The procedure to insert a drain into a lung normally took half an hour. Just before he began, the surgeon changed his mind. He had a portable device to scan Jonathan’s chest and he felt there was too little space to insert a drain – the left lung was too full of fluid, and the needle could pierce his heart. The surgeon decided to drain the right lung instead.

They started over. Jonathan was repositioned. An hour later the right lung drain was in.

Joe and I had held him still, and kept him steady despite his flinching at times as his flesh was cut. I played soft music on my phone near his ear. We both murmured encouragement to him. He made it. He’d always been tough.

Within a few days, more than two litres of fluid had drained from his right lung. A huge quantity for someone whose frame was slight. His breathing improved, and he was no longer on maximum oxygen. Progress. The surgeon and medical staff were pleased at how well he had coped. We were relieved.

Anna arrived from her country town. She was pleased to see that he had some relief already. It was good to see her. She had obtained leave from work and had left her toddler with her husband – in order to see Jonathan.

I thanked Joe for coming each day. If he hadn’t visited through the day, he would visit at night after he put his little girls to bed. “Mum,” he replied, “If I was in hospital, I would want my family coming every day.” He always referred to Jonathan as his brother. I was pleased that this was still so, after all these years.

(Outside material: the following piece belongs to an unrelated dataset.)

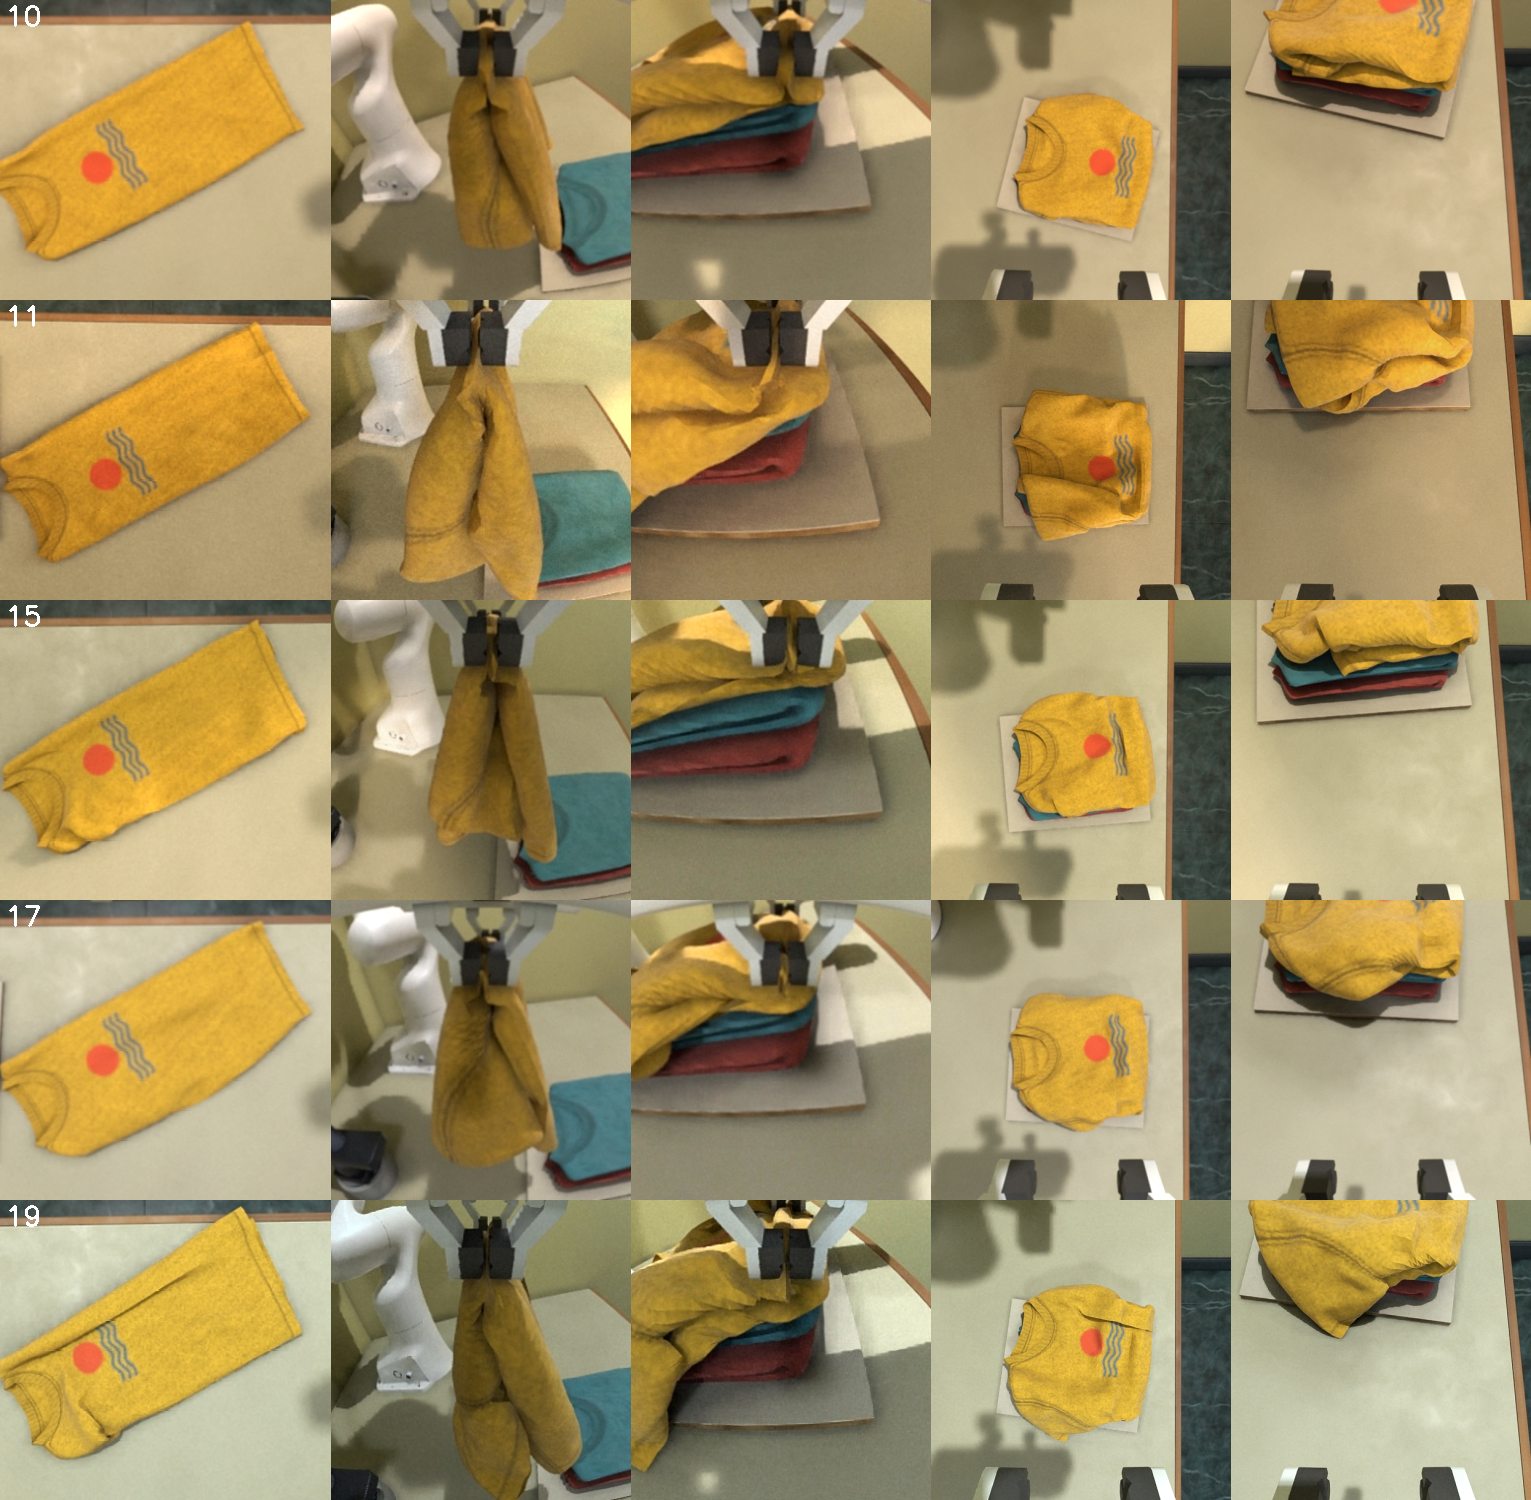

Bella, too, had been a source of comfort, strength, and encouragement to me. She had three children to care for, but still visited very regularly, and she was always very perceptive as to how Jonathan was feeling.

Another thing which pleased me was the way Jonathan always turned to me when I arrived at his bedside. Despite his poor vision he knew I was with him. He did not need to verbalise his love – that was how he showed it. He seemed to find comfort and reassurance from my being there.

He always reached out with his left hand for me, and I would hold his hand, bruised badly from where cannulas had been inserted. With his fine veins this was always a difficult process, and they always needed a portable ultrasound machine to locate his veins. The same for the daily blood tests he’d endured. He was bruised everywhere.


Three days later they decided to drain his left lung as well. A big decision. It was riskier, we all knew. Joe and I were again requested by the surgeons to hold Jonathan still. We were reminded that the needle could pierce his heart if he moved, and there was very little space. His blood pressure, always low, started to drop, alarmingly.

“Keep an eye on that!” the surgeon said softly to his assistant, nodding towards the blood pressure machine. I also turned to the machine and was horrified to see that his blood pressure had dropped to 67 over 46. Dangerously low. No, I was not a medical person, as I had often been reminded by that previous CEO and his so-called Health Care Team, but I knew what this meant.

Gradually, ever so slowly, the corner was turned. His blood pressure moved up, and again, after an hour, the procedure was completed.


I reflected on the difference in attitudes between these very skilled surgeons and the previous Health Care Team of the disability service – the ones who had demeaned and bullied me and treated me as ignorant and inferior, ten years prior. Yes, so very different.

I was not a medical person, but the surgeons had enough confidence in me, and in Joe, to ask for our help during two life-saving surgical procedures. They had valued our help and input. We were not only permitted to remain in the room but invited to assist them.

I asked the surgeon later if draining his lungs was Jonathan’s last chance. “Yes,” he affirmed. It was a sobering thought. They had nothing else to try.